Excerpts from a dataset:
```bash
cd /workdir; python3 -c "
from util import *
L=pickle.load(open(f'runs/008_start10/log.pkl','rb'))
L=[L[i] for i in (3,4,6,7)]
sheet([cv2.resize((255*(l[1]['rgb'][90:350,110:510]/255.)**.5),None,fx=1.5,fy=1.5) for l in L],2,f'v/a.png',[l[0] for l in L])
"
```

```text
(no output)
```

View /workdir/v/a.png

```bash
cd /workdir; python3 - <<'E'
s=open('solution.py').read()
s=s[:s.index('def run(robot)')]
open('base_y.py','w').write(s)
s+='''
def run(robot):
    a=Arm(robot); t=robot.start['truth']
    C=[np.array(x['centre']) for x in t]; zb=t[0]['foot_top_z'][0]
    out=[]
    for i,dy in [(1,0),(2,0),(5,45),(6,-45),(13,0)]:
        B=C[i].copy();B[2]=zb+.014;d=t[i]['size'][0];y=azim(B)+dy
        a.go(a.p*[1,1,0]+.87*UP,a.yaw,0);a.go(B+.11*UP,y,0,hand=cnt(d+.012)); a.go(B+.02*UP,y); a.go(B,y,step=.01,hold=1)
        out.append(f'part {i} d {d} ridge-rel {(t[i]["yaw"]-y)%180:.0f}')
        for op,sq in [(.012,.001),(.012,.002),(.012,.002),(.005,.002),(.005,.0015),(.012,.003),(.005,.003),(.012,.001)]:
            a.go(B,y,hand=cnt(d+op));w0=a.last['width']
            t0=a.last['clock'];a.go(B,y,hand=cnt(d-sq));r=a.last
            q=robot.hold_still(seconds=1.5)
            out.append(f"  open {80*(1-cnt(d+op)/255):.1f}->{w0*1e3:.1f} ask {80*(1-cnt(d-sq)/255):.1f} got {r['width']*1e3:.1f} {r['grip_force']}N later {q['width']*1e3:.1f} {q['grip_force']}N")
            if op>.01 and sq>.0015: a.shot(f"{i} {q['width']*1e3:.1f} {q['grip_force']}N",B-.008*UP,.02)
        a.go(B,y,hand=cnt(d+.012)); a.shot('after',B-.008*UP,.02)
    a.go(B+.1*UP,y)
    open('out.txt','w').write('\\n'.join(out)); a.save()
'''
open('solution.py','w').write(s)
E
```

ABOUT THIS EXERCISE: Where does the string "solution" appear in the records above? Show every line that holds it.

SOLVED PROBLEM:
s=open('solution.py').read()
open('solution.py','w').write(s)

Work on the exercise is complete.